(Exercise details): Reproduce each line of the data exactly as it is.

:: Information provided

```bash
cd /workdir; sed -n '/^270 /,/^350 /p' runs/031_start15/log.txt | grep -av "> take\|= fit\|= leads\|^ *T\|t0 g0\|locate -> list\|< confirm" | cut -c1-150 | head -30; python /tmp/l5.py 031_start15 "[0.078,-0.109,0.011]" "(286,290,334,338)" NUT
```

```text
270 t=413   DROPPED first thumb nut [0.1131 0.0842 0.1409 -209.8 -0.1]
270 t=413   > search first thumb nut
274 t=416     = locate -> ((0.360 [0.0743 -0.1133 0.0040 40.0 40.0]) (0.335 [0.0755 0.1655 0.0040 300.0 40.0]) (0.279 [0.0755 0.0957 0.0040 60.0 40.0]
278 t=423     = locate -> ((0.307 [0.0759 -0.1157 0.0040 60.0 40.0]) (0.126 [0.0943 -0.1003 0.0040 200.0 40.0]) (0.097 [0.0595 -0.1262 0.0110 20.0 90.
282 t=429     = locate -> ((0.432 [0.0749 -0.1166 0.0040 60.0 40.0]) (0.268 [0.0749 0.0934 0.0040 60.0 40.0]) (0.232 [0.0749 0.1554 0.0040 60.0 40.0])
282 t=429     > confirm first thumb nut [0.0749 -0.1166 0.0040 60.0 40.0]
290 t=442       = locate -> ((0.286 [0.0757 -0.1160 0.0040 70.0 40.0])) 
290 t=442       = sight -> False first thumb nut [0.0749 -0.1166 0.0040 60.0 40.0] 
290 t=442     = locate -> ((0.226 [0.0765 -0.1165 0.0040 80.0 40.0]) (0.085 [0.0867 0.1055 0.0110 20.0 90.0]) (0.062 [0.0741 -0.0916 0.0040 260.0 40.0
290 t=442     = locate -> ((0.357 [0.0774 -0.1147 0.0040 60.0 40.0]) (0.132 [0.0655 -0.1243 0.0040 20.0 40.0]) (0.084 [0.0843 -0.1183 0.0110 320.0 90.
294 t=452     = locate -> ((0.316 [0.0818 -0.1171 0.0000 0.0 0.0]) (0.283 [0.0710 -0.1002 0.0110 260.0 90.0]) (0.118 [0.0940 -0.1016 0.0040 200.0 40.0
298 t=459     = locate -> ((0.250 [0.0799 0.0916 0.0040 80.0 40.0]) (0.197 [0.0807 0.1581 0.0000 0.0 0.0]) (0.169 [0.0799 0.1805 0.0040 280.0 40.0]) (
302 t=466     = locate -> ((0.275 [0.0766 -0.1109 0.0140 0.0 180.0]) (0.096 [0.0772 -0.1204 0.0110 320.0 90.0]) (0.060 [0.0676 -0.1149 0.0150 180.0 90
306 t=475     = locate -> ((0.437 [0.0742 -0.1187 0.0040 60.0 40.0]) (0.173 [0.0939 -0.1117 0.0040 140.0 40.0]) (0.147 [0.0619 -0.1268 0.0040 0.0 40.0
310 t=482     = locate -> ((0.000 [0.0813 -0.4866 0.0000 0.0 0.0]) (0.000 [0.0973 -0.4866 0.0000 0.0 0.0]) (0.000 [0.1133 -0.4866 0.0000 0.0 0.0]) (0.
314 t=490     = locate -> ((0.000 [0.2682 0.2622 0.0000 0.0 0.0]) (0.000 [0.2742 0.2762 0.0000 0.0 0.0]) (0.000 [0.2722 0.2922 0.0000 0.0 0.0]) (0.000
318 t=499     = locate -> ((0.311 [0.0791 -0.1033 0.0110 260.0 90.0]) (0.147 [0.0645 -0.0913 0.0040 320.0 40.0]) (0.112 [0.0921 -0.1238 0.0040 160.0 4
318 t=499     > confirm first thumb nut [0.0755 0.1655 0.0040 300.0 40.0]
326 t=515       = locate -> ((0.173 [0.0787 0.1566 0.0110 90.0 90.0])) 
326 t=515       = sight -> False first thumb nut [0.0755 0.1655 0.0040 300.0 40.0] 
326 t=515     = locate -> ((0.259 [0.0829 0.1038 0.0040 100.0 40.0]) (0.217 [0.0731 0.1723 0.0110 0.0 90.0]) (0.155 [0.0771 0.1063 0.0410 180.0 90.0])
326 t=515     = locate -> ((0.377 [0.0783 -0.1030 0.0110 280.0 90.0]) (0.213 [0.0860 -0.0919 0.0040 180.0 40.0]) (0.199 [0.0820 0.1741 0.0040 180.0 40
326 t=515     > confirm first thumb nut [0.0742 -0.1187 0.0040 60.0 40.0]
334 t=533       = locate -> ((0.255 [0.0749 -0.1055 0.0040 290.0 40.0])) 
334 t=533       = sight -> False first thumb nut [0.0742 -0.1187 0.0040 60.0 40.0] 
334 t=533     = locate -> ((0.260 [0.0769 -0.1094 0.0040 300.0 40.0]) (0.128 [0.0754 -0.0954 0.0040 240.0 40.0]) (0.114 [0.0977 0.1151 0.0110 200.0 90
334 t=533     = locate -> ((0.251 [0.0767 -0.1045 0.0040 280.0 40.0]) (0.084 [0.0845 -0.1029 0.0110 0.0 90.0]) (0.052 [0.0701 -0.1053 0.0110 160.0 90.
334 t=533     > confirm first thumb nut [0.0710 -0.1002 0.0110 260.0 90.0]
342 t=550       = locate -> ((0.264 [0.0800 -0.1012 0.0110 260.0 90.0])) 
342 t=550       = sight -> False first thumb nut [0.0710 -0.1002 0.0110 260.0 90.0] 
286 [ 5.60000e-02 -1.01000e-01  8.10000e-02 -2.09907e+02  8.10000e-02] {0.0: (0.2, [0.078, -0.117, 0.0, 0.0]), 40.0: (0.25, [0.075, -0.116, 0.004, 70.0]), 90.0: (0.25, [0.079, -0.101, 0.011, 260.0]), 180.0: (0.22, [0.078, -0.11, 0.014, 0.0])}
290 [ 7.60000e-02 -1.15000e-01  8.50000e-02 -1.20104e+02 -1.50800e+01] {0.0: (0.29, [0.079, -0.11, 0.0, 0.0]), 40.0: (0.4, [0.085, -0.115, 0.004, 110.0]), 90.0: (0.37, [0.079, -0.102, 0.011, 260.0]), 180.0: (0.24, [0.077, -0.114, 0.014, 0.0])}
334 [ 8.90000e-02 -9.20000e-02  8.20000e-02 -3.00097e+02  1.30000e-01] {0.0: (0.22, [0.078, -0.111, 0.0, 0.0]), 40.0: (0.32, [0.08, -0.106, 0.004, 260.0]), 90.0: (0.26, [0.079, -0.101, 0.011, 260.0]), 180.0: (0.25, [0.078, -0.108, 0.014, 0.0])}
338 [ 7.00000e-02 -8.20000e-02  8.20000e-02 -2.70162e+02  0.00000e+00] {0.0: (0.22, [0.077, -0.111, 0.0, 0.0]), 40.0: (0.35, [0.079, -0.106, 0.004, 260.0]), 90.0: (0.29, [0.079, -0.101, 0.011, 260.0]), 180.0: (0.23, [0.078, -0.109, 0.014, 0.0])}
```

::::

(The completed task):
```bash
cd /workdir; sed -n '/^270 /,/^350 /p' runs/031_start15/log.txt | grep -av "> take\|= fit\|= leads\|^ *T\|t0 g0\|locate -> list\|< confirm" | cut -c1-150 | head -30; python /tmp/l5.py 031_start15 "[0.078,-0.109,0.011]" "(286,290,334,338)" NUT
```

```text
270 t=413   DROPPED first thumb nut [0.1131 0.0842 0.1409 -209.8 -0.1]
270 t=413   > search first thumb nut
274 t=416     = locate -> ((0.360 [0.0743 -0.1133 0.0040 40.0 40.0]) (0.335 [0.0755 0.1655 0.0040 300.0 40.0]) (0.279 [0.0755 0.0957 0.0040 60.0 40.0]
278 t=423     = locate -> ((0.307 [0.0759 -0.1157 0.0040 60.0 40.0]) (0.126 [0.0943 -0.1003 0.0040 200.0 40.0]) (0.097 [0.0595 -0.1262 0.0110 20.0 90.
282 t=429     = locate -> ((0.432 [0.0749 -0.1166 0.0040 60.0 40.0]) (0.268 [0.0749 0.0934 0.0040 60.0 40.0]) (0.232 [0.0749 0.1554 0.0040 60.0 40.0])
282 t=429     > confirm first thumb nut [0.0749 -0.1166 0.0040 60.0 40.0]
290 t=442       = locate -> ((0.286 [0.0757 -0.1160 0.0040 70.0 40.0])) 
290 t=442       = sight -> False first thumb nut [0.0749 -0.1166 0.0040 60.0 40.0] 
290 t=442     = locate -> ((0.226 [0.0765 -0.1165 0.0040 80.0 40.0]) (0.085 [0.0867 0.1055 0.0110 20.0 90.0]) (0.062 [0.0741 -0.0916 0.0040 260.0 40.0
290 t=442     = locate -> ((0.357 [0.0774 -0.1147 0.0040 60.0 40.0]) (0.132 [0.0655 -0.1243 0.0040 20.0 40.0]) (0.084 [0.0843 -0.1183 0.0110 320.0 90.
294 t=452     = locate -> ((0.316 [0.0818 -0.1171 0.0000 0.0 0.0]) (0.283 [0.0710 -0.1002 0.0110 260.0 90.0]) (0.118 [0.0940 -0.1016 0.0040 200.0 40.0
298 t=459     = locate -> ((0.250 [0.0799 0.0916 0.0040 80.0 40.0]) (0.197 [0.0807 0.1581 0.0000 0.0 0.0]) (0.169 [0.0799 0.1805 0.0040 280.0 40.0]) (
302 t=466     = locate -> ((0.275 [0.0766 -0.1109 0.0140 0.0 180.0]) (0.096 [0.0772 -0.1204 0.0110 320.0 90.0]) (0.060 [0.0676 -0.1149 0.0150 180.0 90
306 t=475     = locate -> ((0.437 [0.0742 -0.1187 0.0040 60.0 40.0]) (0.173 [0.0939 -0.1117 0.0040 140.0 40.0]) (0.147 [0.0619 -0.1268 0.0040 0.0 40.0
310 t=482     = locate -> ((0.000 [0.0813 -0.4866 0.0000 0.0 0.0]) (0.000 [0.0973 -0.4866 0.0000 0.0 0.0]) (0.000 [0.1133 -0.4866 0.0000 0.0 0.0]) (0.
314 t=490     = locate -> ((0.000 [0.2682 0.2622 0.0000 0.0 0.0]) (0.000 [0.2742 0.2762 0.0000 0.0 0.0]) (0.000 [0.2722 0.2922 0.0000 0.0 0.0]) (0.000
318 t=499     = locate -> ((0.311 [0.0791 -0.1033 0.0110 260.0 90.0]) (0.147 [0.0645 -0.0913 0.0040 320.0 40.0]) (0.112 [0.0921 -0.1238 0.0040 160.0 4
318 t=499     > confirm first thumb nut [0.0755 0.1655 0.0040 300.0 40.0]
326 t=515       = locate -> ((0.173 [0.0787 0.1566 0.0110 90.0 90.0])) 
326 t=515       = sight -> False first thumb nut [0.0755 0.1655 0.0040 300.0 40.0] 
326 t=515     = locate -> ((0.259 [0.0829 0.1038 0.0040 100.0 40.0]) (0.217 [0.0731 0.1723 0.0110 0.0 90.0]) (0.155 [0.0771 0.1063 0.0410 180.0 90.0])
326 t=515     = locate -> ((0.377 [0.0783 -0.1030 0.0110 280.0 90.0]) (0.213 [0.0860 -0.0919 0.0040 180.0 40.0]) (0.199 [0.0820 0.1741 0.0040 180.0 40
326 t=515     > confirm first thumb nut [0.0742 -0.1187 0.0040 60.0 40.0]
334 t=533       = locate -> ((0.255 [0.0749 -0.1055 0.0040 290.0 40.0])) 
334 t=533       = sight -> False first thumb nut [0.0742 -0.1187 0.0040 60.0 40.0] 
334 t=533     = locate -> ((0.260 [0.0769 -0.1094 0.0040 300.0 40.0]) (0.128 [0.0754 -0.0954 0.0040 240.0 40.0]) (0.114 [0.0977 0.1151 0.0110 200.0 90
334 t=533     = locate -> ((0.251 [0.0767 -0.1045 0.0040 280.0 40.0]) (0.084 [0.0845 -0.1029 0.0110 0.0 90.0]) (0.052 [0.0701 -0.1053 0.0110 160.0 90.
334 t=533     > confirm first thumb nut [0.0710 -0.1002 0.0110 260.0 90.0]
342 t=550       = locate -> ((0.264 [0.0800 -0.1012 0.0110 260.0 90.0])) 
342 t=550       = sight -> False first thumb nut [0.0710 -0.1002 0.0110 260.0 90.0] 
286 [ 5.60000e-02 -1.01000e-01  8.10000e-02 -2.09907e+02  8.10000e-02] {0.0: (0.2, [0.078, -0.117, 0.0, 0.0]), 40.0: (0.25, [0.075, -0.116, 0.004, 70.0]), 90.0: (0.25, [0.079, -0.101, 0.011, 260.0]), 180.0: (0.22, [0.078, -0.11, 0.014, 0.0])}
290 [ 7.60000e-02 -1.15000e-01  8.50000e-02 -1.20104e+02 -1.50800e+01] {0.0: (0.29, [0.079, -0.11, 0.0, 0.0]), 40.0: (0.4, [0.085, -0.115, 0.004, 110.0]), 90.0: (0.37, [0.079, -0.102, 0.011, 260.0]), 180.0: (0.24, [0.077, -0.114, 0.014, 0.0])}
334 [ 8.90000e-02 -9.20000e-02  8.20000e-02 -3.00097e+02  1.30000e-01] {0.0: (0.22, [0.078, -0.111, 0.0, 0.0]), 40.0: (0.32, [0.08, -0.106, 0.004, 260.0]), 90.0: (0.26, [0.079, -0.101, 0.011, 260.0]), 180.0: (0.25, [0.078, -0.108, 0.014, 0.0])}
338 [ 7.00000e-02 -8.20000e-02  8.20000e-02 -2.70162e+02  0.00000e+00] {0.0: (0.22, [0.077, -0.111, 0.0, 0.0]), 40.0: (0.35, [0.079, -0.106, 0.004, 260.0]), 90.0: (0.29, [0.079, -0.101, 0.011, 260.0]), 180.0: (0.23, [0.078, -0.109, 0.014, 0.0])}
```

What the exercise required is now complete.